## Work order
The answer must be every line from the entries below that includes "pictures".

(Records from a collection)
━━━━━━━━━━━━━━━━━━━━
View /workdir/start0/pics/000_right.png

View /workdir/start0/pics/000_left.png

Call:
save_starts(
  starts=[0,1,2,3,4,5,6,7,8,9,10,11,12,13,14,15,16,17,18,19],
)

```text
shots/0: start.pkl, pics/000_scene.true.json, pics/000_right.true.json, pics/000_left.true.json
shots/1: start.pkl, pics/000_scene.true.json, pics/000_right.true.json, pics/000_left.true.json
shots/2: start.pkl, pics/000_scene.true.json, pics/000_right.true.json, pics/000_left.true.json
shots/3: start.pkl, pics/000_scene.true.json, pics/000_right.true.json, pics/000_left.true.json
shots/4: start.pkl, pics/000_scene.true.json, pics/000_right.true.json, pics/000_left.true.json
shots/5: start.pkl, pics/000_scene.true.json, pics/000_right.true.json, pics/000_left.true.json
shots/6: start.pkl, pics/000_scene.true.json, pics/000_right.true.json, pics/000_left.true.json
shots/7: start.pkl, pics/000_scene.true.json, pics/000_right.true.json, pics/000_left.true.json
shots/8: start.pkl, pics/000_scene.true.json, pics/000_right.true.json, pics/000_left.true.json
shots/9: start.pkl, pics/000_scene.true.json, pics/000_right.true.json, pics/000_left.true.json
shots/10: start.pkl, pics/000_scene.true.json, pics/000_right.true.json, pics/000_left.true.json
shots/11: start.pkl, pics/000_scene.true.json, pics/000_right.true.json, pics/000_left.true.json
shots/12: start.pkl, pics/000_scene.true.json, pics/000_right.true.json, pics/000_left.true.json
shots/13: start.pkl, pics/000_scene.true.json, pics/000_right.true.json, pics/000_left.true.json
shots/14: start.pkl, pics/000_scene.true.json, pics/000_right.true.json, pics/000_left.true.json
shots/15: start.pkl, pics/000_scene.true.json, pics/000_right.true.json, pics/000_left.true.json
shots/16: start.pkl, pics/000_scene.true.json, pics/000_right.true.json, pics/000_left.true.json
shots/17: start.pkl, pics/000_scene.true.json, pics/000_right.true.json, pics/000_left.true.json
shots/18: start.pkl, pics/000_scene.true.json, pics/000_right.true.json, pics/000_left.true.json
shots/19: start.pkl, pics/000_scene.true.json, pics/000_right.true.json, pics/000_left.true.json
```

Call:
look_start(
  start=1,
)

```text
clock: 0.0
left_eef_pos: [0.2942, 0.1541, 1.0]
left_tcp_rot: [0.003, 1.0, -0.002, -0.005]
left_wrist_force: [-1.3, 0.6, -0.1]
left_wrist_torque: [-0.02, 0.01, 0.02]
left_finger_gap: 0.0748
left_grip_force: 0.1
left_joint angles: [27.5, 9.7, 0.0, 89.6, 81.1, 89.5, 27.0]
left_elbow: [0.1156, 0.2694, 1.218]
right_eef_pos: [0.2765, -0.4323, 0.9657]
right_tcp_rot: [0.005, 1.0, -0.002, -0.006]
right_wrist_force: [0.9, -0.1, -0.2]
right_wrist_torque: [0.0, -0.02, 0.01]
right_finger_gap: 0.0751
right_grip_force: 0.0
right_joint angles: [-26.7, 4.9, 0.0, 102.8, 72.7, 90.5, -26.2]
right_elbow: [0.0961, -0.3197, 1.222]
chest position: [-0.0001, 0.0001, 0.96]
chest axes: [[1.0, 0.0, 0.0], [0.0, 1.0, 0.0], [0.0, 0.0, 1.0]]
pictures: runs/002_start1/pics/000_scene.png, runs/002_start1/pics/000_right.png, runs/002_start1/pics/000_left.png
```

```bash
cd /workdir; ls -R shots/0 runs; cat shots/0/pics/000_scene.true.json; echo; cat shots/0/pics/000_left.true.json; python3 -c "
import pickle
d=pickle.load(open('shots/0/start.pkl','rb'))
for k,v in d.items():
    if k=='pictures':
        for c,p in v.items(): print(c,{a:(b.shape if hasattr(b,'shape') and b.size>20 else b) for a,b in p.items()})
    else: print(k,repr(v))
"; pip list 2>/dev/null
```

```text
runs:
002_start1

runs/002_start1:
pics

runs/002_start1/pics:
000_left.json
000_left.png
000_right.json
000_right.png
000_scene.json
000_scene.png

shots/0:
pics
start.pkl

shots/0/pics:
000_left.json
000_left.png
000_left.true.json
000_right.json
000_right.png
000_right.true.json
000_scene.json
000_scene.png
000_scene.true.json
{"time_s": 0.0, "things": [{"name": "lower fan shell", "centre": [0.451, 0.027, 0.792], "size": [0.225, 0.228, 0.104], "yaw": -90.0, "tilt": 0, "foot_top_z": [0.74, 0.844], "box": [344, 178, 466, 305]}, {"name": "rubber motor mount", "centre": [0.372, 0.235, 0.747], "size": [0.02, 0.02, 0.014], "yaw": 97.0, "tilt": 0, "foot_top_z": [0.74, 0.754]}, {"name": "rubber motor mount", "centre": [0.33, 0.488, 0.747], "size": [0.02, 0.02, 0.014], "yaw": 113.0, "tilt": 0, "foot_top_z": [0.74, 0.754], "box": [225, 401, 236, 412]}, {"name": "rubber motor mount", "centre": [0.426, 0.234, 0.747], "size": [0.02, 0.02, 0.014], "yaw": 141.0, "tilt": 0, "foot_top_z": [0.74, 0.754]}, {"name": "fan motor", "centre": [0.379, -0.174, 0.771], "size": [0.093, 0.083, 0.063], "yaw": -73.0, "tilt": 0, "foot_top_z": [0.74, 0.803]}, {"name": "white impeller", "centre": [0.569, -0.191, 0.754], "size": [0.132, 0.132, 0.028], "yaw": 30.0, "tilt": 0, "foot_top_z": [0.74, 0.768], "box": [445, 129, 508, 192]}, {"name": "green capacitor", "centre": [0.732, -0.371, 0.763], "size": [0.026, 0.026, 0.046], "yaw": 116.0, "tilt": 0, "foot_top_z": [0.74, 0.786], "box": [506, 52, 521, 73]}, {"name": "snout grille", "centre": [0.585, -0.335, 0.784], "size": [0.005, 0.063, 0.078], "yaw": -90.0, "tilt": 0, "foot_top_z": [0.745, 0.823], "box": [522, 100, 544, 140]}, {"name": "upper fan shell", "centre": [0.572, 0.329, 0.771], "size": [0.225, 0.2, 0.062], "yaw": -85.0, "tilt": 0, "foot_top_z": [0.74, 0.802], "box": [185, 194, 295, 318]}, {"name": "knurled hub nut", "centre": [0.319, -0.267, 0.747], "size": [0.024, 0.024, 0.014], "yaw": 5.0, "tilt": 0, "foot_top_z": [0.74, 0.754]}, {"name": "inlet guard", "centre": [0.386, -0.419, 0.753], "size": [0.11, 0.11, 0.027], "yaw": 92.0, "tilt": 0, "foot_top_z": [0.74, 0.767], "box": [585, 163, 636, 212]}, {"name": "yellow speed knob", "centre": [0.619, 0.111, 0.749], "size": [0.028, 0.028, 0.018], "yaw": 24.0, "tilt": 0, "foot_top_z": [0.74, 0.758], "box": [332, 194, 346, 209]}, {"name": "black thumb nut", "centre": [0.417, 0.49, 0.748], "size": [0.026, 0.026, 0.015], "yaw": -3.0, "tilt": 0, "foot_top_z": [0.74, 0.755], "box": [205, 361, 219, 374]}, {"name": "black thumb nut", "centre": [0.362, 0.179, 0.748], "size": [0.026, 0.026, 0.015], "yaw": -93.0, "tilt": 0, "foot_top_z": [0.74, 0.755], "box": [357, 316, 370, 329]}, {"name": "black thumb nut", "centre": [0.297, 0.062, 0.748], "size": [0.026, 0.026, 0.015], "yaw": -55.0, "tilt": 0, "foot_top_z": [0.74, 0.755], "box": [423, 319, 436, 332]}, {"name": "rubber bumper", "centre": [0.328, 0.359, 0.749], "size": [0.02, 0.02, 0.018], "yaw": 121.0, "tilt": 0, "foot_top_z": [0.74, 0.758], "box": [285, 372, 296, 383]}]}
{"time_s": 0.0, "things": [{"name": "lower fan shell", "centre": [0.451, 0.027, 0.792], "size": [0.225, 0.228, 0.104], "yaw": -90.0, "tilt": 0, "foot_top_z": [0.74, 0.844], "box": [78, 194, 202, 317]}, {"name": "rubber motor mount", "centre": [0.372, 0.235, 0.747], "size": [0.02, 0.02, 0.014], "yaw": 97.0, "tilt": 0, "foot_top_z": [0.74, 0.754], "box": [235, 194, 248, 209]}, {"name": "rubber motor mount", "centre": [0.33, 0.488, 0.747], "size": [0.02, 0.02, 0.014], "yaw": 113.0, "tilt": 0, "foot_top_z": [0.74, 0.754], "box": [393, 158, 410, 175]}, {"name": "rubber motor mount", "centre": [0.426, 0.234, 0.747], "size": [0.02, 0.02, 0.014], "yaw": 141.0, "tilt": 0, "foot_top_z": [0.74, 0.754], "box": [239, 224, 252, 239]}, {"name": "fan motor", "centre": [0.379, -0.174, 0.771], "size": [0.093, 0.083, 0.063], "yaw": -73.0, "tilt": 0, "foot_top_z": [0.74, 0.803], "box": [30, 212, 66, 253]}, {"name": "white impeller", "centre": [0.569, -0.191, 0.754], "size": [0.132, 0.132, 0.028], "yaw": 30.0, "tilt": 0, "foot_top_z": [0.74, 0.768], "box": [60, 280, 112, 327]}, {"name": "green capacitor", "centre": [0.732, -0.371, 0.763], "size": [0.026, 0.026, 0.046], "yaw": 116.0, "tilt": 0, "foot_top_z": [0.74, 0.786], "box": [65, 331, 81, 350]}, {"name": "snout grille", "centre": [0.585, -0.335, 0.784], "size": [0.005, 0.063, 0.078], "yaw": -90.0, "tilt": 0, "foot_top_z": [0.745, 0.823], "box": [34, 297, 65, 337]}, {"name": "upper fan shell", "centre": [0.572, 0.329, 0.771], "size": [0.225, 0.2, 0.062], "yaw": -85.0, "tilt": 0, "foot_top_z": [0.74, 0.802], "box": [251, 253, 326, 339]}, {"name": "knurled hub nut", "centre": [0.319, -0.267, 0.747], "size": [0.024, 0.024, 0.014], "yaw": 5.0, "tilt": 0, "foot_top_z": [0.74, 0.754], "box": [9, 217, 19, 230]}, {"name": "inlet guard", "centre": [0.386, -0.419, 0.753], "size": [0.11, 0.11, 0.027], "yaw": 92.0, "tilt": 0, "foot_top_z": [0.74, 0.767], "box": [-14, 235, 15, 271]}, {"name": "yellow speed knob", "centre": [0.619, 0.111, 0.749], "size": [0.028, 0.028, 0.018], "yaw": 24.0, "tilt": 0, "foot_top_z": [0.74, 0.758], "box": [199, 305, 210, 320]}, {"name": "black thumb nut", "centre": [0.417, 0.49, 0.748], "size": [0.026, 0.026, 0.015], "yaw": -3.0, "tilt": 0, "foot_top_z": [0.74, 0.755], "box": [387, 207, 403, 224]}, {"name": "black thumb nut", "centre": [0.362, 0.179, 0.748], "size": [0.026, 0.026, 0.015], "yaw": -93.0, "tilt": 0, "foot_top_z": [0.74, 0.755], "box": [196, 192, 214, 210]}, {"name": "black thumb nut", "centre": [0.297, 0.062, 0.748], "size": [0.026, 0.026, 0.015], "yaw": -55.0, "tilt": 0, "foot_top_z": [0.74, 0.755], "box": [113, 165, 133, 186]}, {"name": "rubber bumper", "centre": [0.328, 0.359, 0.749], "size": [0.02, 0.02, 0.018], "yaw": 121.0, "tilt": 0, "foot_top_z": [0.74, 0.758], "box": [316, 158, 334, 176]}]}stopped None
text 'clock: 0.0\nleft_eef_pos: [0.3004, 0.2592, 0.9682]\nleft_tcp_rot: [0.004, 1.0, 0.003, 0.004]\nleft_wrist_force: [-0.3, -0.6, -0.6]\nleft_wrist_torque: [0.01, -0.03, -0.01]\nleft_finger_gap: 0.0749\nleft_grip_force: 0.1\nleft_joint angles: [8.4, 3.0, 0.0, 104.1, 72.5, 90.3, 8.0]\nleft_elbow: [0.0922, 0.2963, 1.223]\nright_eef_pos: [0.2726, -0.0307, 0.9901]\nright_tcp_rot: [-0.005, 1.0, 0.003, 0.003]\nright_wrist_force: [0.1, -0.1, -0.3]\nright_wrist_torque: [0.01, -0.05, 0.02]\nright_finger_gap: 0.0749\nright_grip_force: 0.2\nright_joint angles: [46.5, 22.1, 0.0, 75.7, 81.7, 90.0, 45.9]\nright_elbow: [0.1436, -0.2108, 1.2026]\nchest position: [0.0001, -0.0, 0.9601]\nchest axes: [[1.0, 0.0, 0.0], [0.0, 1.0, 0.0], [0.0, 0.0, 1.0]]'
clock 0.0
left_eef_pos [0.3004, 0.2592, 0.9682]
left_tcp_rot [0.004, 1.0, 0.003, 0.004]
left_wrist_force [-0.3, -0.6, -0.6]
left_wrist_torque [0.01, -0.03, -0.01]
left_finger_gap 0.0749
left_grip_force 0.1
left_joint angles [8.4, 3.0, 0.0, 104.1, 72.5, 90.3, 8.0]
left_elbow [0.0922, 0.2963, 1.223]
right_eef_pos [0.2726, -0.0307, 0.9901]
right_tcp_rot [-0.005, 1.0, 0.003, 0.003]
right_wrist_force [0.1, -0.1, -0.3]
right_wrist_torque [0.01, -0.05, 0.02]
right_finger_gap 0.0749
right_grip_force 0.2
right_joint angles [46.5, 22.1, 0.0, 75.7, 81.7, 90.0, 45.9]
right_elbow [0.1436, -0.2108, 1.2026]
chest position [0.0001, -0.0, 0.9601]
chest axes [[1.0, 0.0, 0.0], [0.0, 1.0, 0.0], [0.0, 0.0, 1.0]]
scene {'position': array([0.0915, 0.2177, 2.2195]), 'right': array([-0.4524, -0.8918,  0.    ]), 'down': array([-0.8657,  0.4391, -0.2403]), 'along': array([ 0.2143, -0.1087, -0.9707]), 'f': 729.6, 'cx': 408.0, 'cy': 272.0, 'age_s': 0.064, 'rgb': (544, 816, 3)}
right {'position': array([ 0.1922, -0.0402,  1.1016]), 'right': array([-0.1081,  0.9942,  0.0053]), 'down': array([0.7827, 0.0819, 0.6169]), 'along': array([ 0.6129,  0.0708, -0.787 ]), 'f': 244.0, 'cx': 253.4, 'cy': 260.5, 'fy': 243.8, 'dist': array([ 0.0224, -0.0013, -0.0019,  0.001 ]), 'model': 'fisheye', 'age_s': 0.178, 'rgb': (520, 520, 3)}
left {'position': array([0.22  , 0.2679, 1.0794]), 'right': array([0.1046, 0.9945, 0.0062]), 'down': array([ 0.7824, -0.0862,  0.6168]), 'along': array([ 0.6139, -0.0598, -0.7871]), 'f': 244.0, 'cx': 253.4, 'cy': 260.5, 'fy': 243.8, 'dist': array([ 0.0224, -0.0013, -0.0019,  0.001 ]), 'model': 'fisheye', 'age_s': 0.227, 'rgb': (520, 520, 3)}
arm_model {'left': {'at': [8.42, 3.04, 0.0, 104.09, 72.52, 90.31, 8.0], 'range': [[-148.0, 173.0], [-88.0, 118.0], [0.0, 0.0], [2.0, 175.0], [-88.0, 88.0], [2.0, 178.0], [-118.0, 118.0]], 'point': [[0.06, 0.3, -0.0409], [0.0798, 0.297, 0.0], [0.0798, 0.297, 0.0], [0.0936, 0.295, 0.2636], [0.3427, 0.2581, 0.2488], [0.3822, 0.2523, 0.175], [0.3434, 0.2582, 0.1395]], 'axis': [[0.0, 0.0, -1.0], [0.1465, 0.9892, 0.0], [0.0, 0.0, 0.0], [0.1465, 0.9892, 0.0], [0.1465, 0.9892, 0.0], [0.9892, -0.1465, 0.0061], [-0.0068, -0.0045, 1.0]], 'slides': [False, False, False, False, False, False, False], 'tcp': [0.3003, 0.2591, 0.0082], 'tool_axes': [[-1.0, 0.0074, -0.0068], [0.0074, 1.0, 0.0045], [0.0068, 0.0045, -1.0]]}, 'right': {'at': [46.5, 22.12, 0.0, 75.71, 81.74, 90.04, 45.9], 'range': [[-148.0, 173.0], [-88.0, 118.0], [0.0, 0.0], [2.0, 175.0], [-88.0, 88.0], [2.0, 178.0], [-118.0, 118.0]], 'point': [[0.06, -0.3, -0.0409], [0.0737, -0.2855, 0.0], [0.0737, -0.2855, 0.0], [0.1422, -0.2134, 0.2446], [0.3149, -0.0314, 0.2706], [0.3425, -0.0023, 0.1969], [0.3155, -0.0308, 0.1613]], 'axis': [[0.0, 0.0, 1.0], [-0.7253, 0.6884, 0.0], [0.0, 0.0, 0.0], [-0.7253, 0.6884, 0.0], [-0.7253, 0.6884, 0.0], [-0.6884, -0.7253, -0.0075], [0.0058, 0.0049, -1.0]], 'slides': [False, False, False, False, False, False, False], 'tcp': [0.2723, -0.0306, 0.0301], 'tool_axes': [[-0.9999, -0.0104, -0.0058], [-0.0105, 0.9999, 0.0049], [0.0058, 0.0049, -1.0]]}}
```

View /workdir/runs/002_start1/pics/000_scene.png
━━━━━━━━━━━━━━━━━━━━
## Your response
pictures: runs/002_start1/pics/000_scene.png, runs/002_start1/pics/000_right.png, runs/002_start1/pics/000_left.png
    if k=='pictures':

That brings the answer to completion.